The Canadian official who agreed to perform the ceremony on short notice told them to meet her at such and such a time with their rings. Terry knew a shop in Chinatown where they could get rings with no waiting. To help their young son get in the spirit of the thing Dan told him he could pick out the rings. DJ looked in the display case and pointed at two silver rings that featured skulls. Dan’s protests were quelled when DJ offered his reasoning:
”You’re going to promise to stay with Terry until you die. So when you look at your ring, you’ll see a skull and you’ll remember that you and Dad will be together until you’re both dead and you’re both skeletons and both your skulls are showing.”

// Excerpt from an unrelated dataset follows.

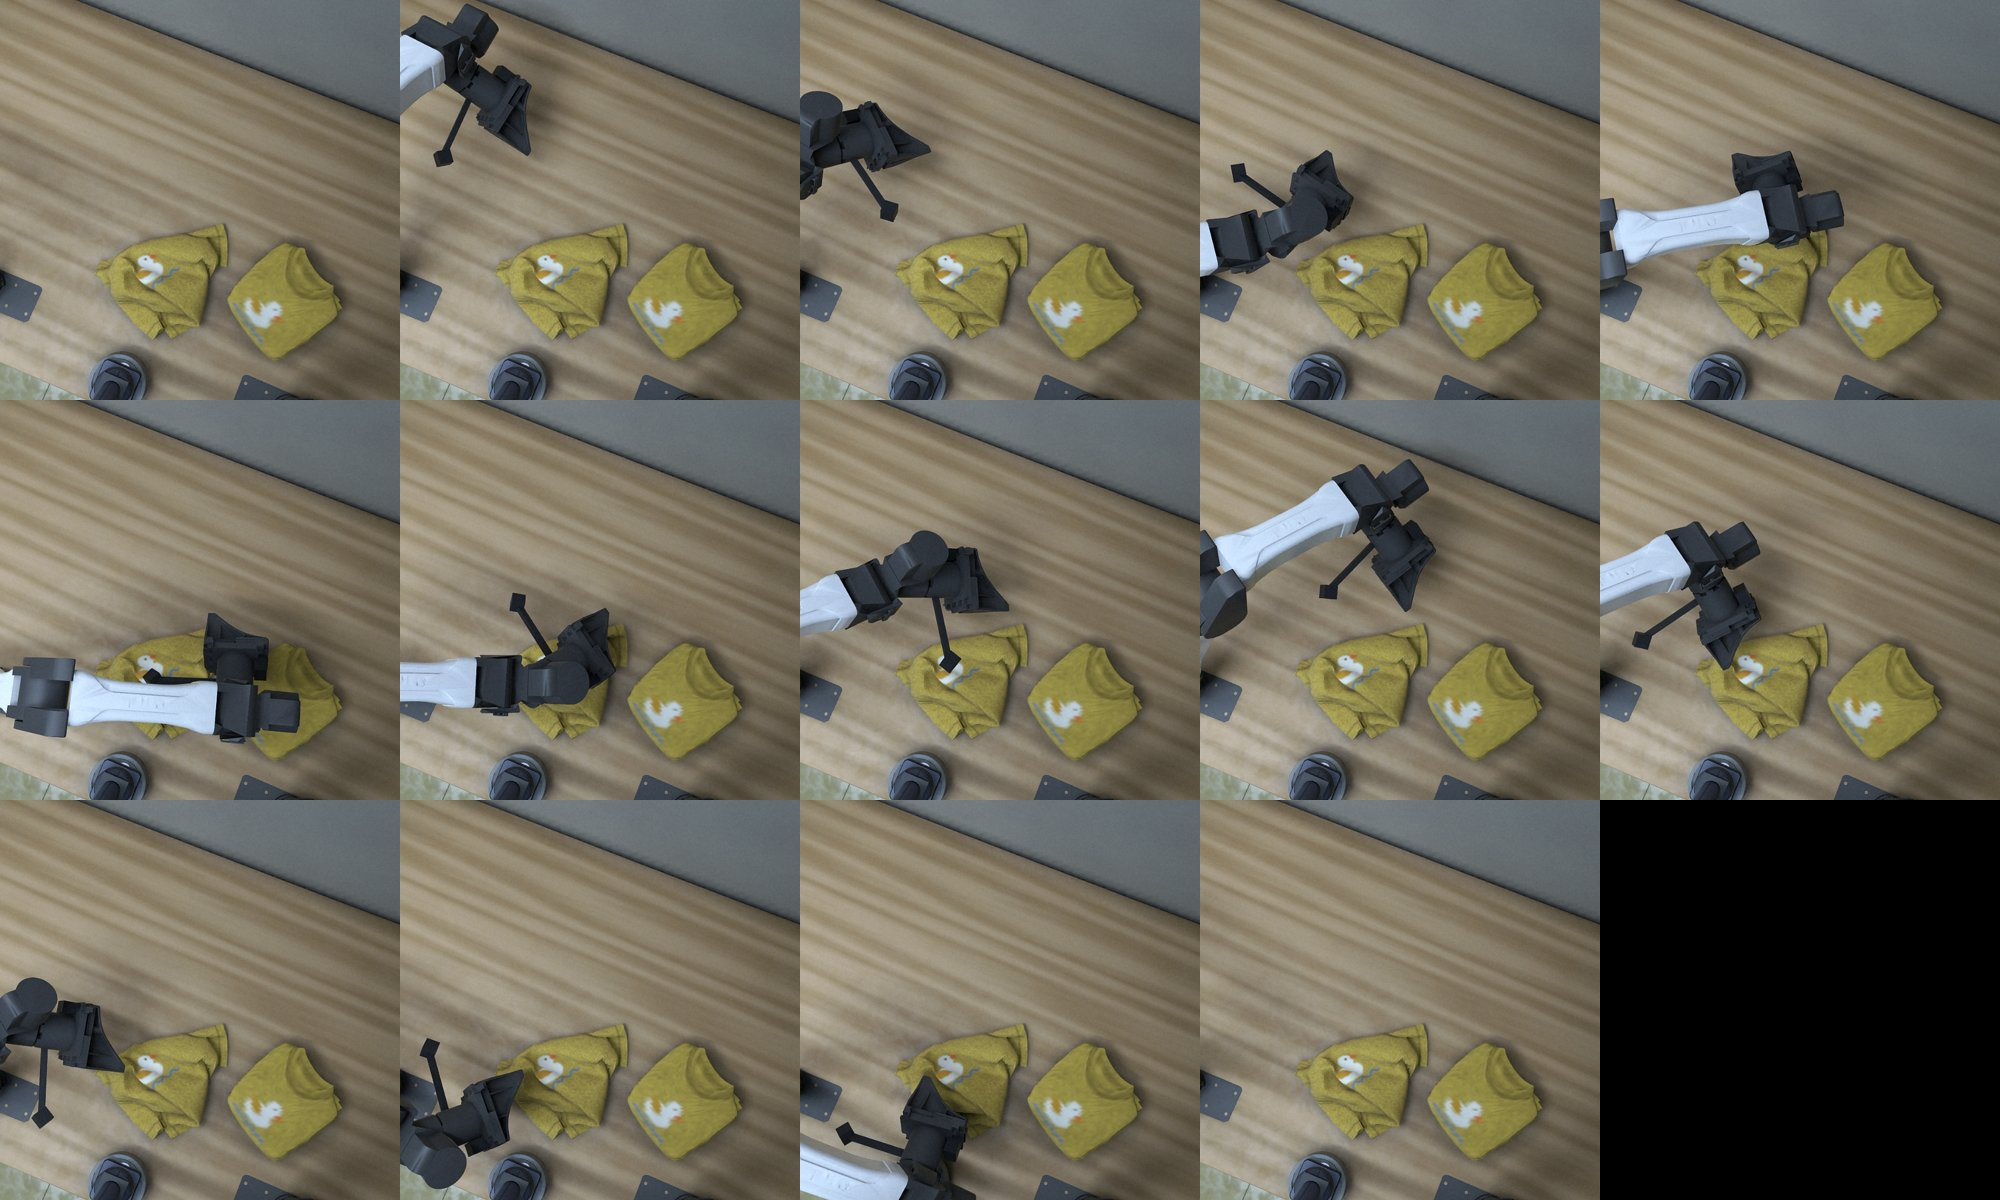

After a day of various hilarious mishaps (only funny to those of us reading about it later), the newlyweds collapse in their hotel bed, their son snoozing between them. Dan, like me, a sometime insomniac, stares awhile at the ceiling.
I was about to roll over when I noticed that Terry was awake, propped on an elbow, watching me turn my wedding ring round and round on my finger. Terry made a fist with his left hand and held it out, above our sleeping son, his silver skull glinting in the dark. I made a fist with my left hand and we knocked our knuckles together, our silver skulls clacking as they smacked into each other.
“Powers of gay marriage activate,” Terry said, smiling sleepily.
Kent and I, we tap our rings together, too. And some sort of secret powers active.